PRESS RELEASE: Traditional Marketing Is Done, and Marketers Need To Adapt Or Risk Invisibility
Artificial Intelligence has caused a significant shift in consumer behaviour, making it necessary for marketers to broaden their strategy.
25 August 2025— The rise of artificial intelligence has caused a dramatic shift in consumer behaviour. As a result, marketers can no longer rely on traditional channels to grow and sustain their brands, says Matt Hodgson, Founder of Bring Digital Performance Agency (https://bring.au).
“I’ve never seen such a huge shift in my 30 years of doing this,” says Hodgson, who has led digital marketing transformation efforts with some of Australia’s most prominent companies in sectors ranging from travel to pharmaceuticals. More and more consumers are now using Gen AI to conduct research on products and services and relying on that information to make their decisions.
Because of this shift, ‘there’s more hygiene required to ensure that the brand presence and information on those platforms is what the CMOs want the consumer to consume,” Hodgson says. To do this, they need to start thinking about whether consumers are finding the brand on these platforms in the first place.
Then they need to assess the information that the Gen AI is giving. What message are they sending, and what are potential consumers doing with that information?
This is a new practice that marketers are trying to wrap their heads around, says Hodgson. And while some are embracing the practice, others are fearful. To stay relevant, he explains, CMOs can no longer afford to rely on traditional channels or depend on a single strategy.
He gives the example of a business that has relied solely on paid search traffic and chooses to ignore any content strategy. That business runs the risk of being invisible.

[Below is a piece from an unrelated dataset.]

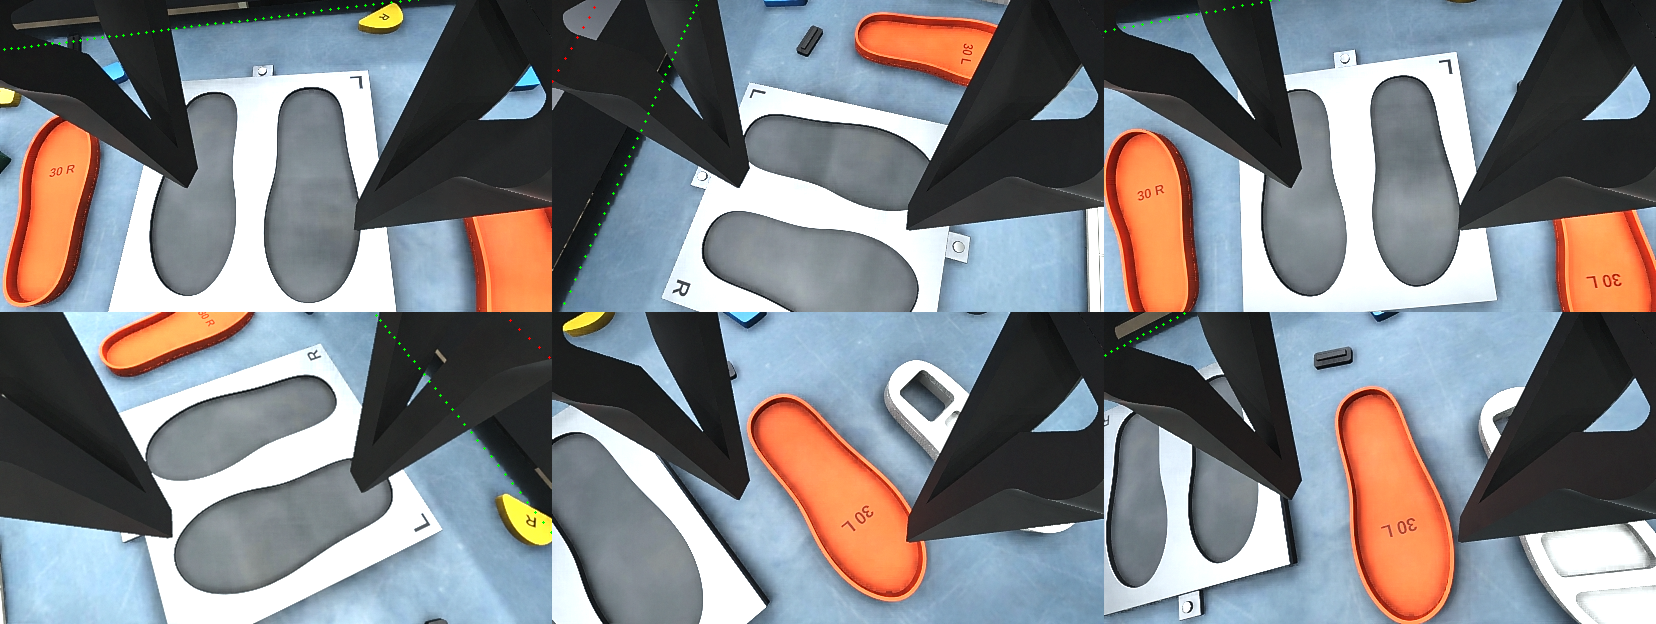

Not only are consumers more likely to turn to Gen AI before clicking on a paid search result, but there’s also a lack of clarity on how paid search results will sit alongside Gen AI.
Tips for staying relevant in the age of AI
Hodgson acknowledged the tall order for CMOs to adapt their strategy in a constantly shifting landscape. He recommends that marketers start with the following steps:
Embrace the use of AI in organisations
One of the ways to get comfortable with AI is to start using it internally. One effective use of AI is feeding the platform data and using the technology to analyse it. This can streamline activities like research and client reporting.
This is something that Hodgson has experienced and seen at Bring. Previously, end-of-month reporting was a multi-step, laborious process. Generative AI, Hodgson explained, can do the heavy lifting of analysing the data, which has saved his team hours of administrative work.
Get leadership buy-in
The next step is to get leadership buy-in. Just like any technology, AI adoption requires time and resources. For marketers, Hodson suggests that they start by demonstrating what happens when a customer searches for their business on a platform like ChatGPT. “Do they show up? If they do, is the result a true representation of their business and services? Who else appears?”
Hodgson also suggests incorporating as much data as possible during conversations with leadership. For example, data from SimilarWeb shows that in Australia, website traffic from Chat GPT has increased 54.05% in the past six months. This is an effective way to showcase potential returns that AI can bring to the business.
Start small
As with implementing anything new, Hodgson recommends taking baby steps. In an organisational setting, this might mean testing it out in one specific team before rolling it out across the entire company. Hodgson suggests giving teams enough autonomy so that they can learn, but still having some guardrails and structure in place.
Adopting AI, Hodson believes, is ultimately like “riding a wave or a tsunami.” The conversation that marketers should have is how they can face it head-on and embrace it, so that their brands can continue to thrive in the years to come.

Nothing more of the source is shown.